Japan is still a savage country, wrote Fujinami Katsundo, the Japanese are still barbarians. To compare the conventional codes, which they have mistaken for civilization, with the depth and the height of Occidental idealism, as Christ perceived it and Dante and St. Francis of Assisi and Tolstoy, is "to compare the tortoise with the moon." Japan is imitating from the West its worst propensities - hard materialism, vulgarity and money-worship. The Japanese must be humble, and must admit that the most difficult part of their lesson has yet to be learned. Cut and dried systems are useless. Prussian constitution, technical education, military efficiency and bravado - such things are not progress. Japan must denounce the slavery of ancestor-worship, and escape from the rule of the dead. She must chase away the bogeys of superstition, and enjoy life as a lovely thing, and love as the vision of a life still more beautiful. She must cleanse her land of all its filth, and make it what it still might be - the Country of the Rising Sun.

Such was the message of Asako's father in his book, The Real Shinto.
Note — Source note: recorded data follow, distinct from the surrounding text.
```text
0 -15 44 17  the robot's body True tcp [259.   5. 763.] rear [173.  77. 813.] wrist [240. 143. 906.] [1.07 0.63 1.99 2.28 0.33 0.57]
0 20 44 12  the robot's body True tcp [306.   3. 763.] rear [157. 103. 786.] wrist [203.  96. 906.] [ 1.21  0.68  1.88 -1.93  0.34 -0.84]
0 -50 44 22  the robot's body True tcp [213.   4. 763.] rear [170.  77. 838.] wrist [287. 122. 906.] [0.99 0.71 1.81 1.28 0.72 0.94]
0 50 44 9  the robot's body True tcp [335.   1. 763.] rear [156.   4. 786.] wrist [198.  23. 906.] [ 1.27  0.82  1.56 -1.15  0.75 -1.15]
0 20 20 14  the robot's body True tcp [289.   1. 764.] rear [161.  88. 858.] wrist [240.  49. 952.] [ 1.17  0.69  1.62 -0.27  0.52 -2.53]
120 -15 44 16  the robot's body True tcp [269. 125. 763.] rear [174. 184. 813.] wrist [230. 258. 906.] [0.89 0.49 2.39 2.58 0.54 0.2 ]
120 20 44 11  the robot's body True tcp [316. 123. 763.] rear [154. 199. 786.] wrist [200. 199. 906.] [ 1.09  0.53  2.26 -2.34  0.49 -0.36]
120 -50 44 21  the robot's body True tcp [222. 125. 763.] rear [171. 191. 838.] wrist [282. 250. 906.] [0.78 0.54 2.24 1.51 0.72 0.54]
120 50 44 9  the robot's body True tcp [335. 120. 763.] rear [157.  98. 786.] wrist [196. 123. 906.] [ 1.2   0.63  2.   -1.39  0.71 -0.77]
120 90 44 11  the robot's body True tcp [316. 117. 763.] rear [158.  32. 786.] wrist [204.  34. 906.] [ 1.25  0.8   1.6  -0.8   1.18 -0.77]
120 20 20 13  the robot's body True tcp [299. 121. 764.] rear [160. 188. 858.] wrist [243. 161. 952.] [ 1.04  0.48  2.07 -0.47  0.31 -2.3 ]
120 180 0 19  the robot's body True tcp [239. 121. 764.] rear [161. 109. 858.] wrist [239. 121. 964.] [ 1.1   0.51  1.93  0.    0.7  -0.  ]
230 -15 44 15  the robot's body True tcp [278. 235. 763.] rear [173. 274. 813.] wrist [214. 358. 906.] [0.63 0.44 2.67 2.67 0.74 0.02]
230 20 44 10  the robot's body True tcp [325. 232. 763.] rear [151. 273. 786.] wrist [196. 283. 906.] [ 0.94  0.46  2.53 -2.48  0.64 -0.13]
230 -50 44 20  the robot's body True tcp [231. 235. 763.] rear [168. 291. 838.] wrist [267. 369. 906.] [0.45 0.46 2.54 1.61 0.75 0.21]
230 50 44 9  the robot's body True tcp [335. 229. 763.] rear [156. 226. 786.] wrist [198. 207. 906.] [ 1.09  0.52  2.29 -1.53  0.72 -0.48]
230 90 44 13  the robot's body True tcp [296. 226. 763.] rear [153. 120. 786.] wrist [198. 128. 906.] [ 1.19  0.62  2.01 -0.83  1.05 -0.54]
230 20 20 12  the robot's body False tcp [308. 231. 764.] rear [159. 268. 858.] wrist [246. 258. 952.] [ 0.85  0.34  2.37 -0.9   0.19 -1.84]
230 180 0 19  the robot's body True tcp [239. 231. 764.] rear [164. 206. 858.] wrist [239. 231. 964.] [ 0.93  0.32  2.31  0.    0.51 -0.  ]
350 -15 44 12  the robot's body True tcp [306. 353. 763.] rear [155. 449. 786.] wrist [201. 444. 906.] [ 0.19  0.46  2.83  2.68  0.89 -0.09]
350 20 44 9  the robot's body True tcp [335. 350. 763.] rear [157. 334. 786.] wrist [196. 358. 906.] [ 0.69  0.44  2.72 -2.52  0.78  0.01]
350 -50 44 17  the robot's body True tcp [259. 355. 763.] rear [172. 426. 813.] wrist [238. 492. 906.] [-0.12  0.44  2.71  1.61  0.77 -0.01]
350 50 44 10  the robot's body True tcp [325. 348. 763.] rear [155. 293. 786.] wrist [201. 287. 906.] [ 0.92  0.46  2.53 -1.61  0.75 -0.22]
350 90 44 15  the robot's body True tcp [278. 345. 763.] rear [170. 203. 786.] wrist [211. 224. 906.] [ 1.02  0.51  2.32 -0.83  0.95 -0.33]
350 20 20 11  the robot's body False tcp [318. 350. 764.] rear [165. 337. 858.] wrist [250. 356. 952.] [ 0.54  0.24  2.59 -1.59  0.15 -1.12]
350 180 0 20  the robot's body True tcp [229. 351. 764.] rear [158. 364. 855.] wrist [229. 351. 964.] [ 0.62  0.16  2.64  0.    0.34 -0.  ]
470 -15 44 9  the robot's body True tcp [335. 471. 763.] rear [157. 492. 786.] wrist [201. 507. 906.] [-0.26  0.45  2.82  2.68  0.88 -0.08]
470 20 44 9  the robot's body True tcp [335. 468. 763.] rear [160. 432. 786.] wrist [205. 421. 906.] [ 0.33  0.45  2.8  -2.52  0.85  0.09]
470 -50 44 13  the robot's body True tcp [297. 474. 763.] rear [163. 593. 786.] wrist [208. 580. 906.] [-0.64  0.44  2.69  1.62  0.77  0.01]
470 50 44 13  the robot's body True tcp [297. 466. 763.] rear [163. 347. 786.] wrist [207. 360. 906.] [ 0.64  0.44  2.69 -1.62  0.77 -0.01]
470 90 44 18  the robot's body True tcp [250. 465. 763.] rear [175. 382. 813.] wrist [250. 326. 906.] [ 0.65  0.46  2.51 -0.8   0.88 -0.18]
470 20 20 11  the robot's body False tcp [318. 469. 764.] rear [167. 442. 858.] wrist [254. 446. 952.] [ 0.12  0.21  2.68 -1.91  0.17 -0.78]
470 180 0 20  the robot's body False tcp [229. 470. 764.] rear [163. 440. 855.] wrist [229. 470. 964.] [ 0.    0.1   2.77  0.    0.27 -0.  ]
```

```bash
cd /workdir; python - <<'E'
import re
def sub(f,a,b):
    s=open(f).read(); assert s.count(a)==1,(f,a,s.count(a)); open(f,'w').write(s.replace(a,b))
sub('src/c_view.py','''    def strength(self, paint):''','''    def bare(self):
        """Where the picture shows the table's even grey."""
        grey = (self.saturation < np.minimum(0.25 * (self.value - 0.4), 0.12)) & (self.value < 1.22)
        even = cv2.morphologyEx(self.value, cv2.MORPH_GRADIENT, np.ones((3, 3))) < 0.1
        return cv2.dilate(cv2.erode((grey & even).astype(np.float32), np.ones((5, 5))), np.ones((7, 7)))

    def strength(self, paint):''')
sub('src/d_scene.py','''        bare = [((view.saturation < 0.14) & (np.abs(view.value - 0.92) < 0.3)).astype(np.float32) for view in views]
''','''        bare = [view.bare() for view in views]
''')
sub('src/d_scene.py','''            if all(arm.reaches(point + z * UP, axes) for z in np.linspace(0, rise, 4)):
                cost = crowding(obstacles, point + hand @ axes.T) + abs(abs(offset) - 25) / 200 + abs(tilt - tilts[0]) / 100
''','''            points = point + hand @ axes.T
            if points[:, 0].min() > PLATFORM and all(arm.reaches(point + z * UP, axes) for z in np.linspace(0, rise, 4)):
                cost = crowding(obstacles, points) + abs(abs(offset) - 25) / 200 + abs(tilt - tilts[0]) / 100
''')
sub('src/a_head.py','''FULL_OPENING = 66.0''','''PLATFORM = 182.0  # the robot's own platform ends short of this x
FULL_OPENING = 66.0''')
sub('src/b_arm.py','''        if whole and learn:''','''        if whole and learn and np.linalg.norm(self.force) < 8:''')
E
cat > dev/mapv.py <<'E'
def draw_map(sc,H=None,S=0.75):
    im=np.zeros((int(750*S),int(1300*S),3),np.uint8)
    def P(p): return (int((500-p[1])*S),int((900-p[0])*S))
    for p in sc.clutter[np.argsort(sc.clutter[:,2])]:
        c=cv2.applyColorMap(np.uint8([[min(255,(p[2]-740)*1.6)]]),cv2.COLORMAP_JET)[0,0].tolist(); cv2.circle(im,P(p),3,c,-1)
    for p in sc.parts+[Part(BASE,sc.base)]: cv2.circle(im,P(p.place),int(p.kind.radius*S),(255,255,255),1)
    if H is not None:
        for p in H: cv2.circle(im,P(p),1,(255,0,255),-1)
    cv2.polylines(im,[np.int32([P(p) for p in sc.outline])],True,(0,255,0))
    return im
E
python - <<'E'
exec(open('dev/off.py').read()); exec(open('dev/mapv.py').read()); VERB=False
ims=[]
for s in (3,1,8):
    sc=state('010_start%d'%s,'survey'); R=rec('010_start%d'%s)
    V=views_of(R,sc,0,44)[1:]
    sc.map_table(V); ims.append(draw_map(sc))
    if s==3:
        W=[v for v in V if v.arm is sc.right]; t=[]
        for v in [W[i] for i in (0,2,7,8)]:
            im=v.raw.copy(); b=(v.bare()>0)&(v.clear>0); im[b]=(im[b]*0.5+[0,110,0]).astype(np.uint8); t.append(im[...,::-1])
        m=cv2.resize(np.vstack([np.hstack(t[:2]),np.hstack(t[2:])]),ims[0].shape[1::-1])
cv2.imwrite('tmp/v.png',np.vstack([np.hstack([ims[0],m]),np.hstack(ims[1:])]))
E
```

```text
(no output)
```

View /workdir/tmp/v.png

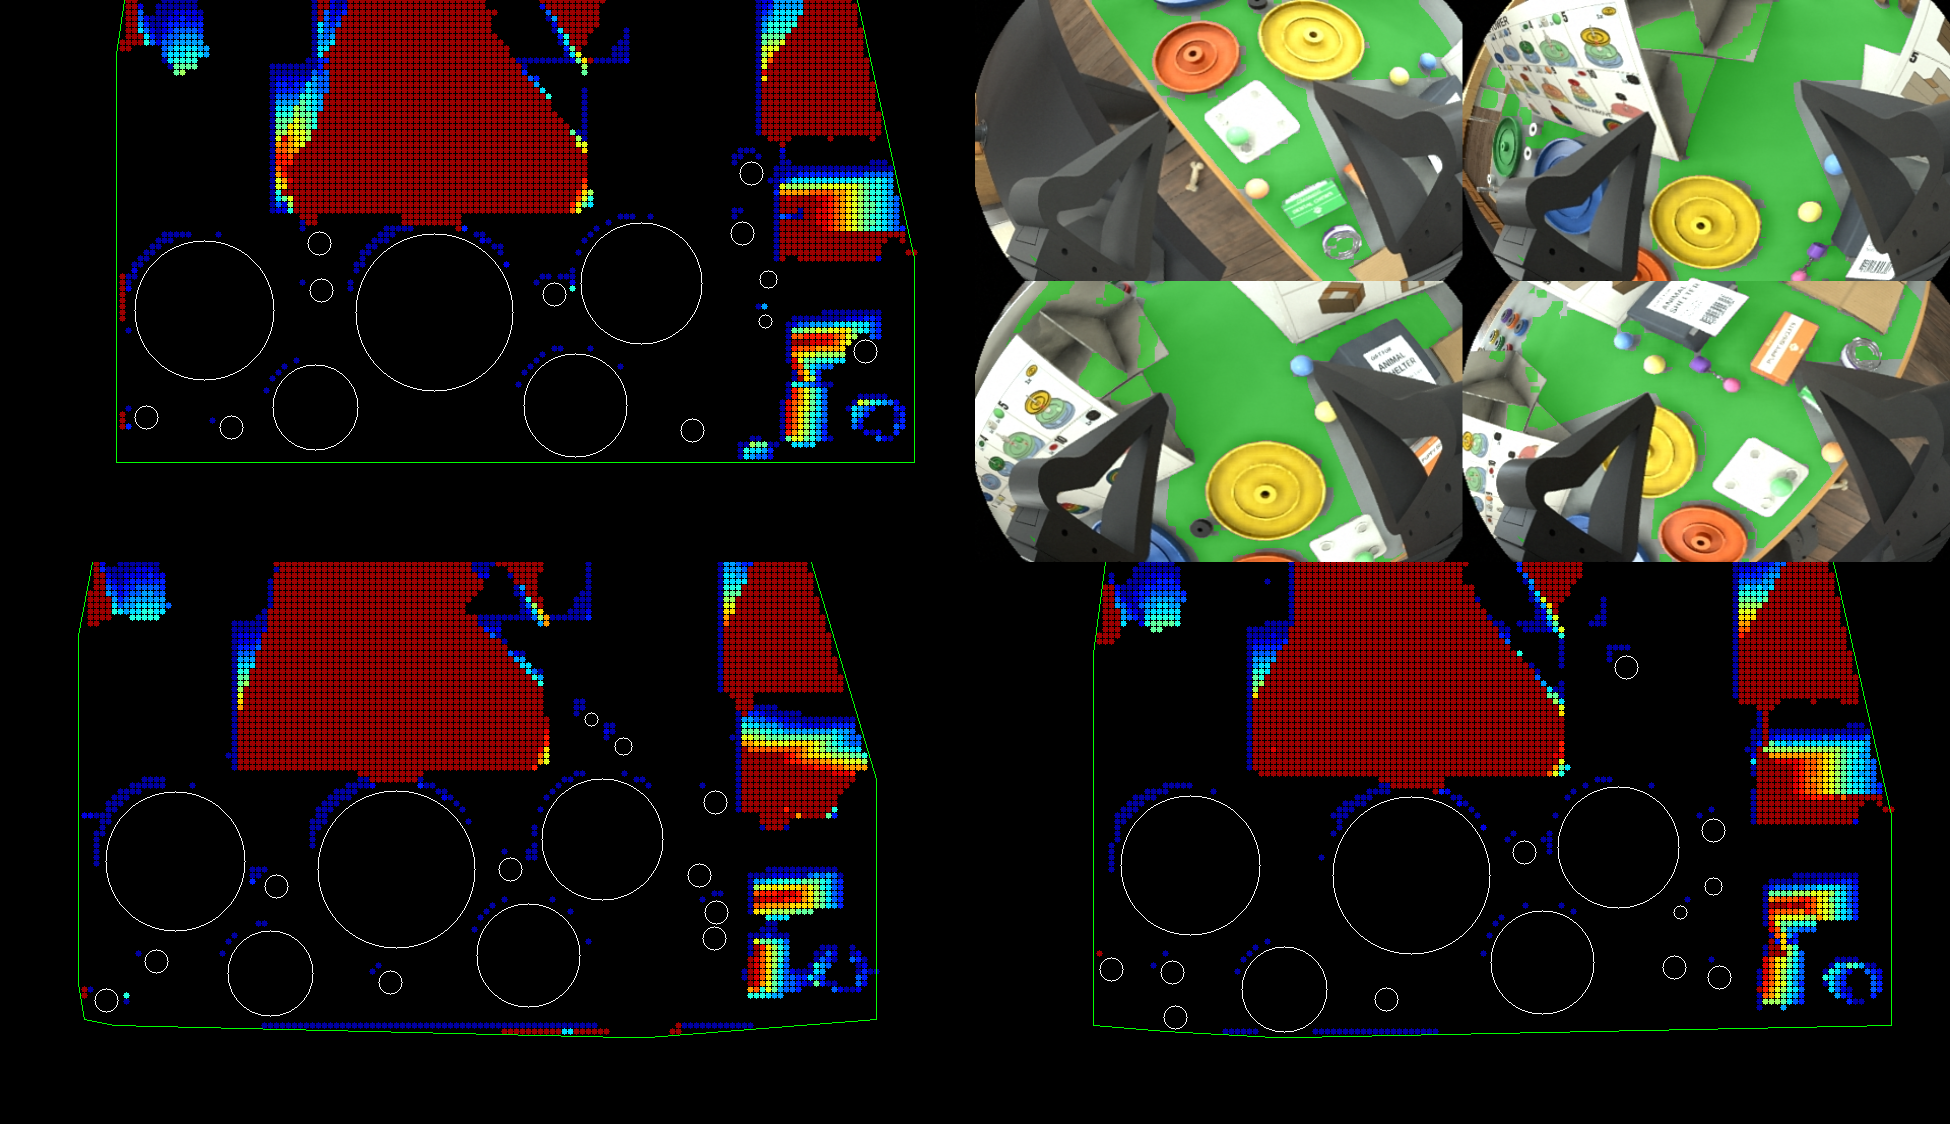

"We are not allowed to read this book." Sadako explained; "the police have forbidden it. But I found a secret copy. It was undutiful of your father to write such things. He went away from Japan, and everyone said, 'It is a good thing he has gone; he was a bad man; he shamed his country and his family.'"

There was much in the book which Asako could not follow. Her cousin tried to explain it to her; and many nights passed thus, the two girls sitting up and reading by the pale light of the andon. It was like a renewal of the old friendship. Sometimes a low whistle sounded from outside the house. Sadako would lay aside the book, would slip on her cloak and go out into the garden, where Sekiné was waiting for her.

When she was left to herself Asako began to think for the first time in her life. Hitherto her thoughts had been concerned merely with her own pleasures and pains, with the smiles and frowns of those around her, with petty events and trifling projects. Perhaps, because some of her father's blood was alive in her veins, she could understand certain aspects of his book more clearly than her interpreter, Sadako. She knew now why Geoffrey would not touch her money. It was filthy, it was diseased, like the poor women who had earned it. Of course, her Geoffrey preferred poverty to wealth like that. Could she face poverty with him? Why, she was poor already, here in her cousins' house. Where was the luxury which her money used to buy? She was living the life of a servant and a prisoner.

What would be the end of it? Surely Geoffrey would come back to her, and take her away! But he had no money now, and it would cost much money to travel to Japan. And then, this terrible war! Geoffrey was a soldier. He would be sure to be there, leading his men. Supposing he were killed?

One night in a dream she saw his body carried past her, limp and bleeding. She screamed in her sleep. Sadako awoke, terrified.

"What is the matter?"

"I dreamed of Geoffrey, my husband. Perhaps he is killed in the war."

"Do not say that," said Sadako. "It is unlucky to speak of death. It troubles the ghosts. I have told you this house is haunted.

Certainly for Asako the Fujinami mansion had lost its charm. Even the beautiful landscape was besieged by horrible thoughts. Every day two or three of the Yoshiwara women died of disease and neglect, so Sadako said; and therefore every day the invisible population of the Fujinami garden must be increasing, and the volume of their curses must be gathering in intensity. The ghosts hissed like snakes in the bamboo grove. They sighed in the pine branches. They nourished the dwarf shrubs with their pollution. Beneath the waters of the lake the corpses - women's corpses - were laid out in rows. Their thin hands shook the reeds. Their pale faces rose at night to the surface, and stared at the moon. The autumn maples smeared the scene with infected blood; and the stone foxes in front of the shrine of Inari sneered and grinned at the devil world which their foul influence had called into being through the black witchcraft of lechery, avarice and disease.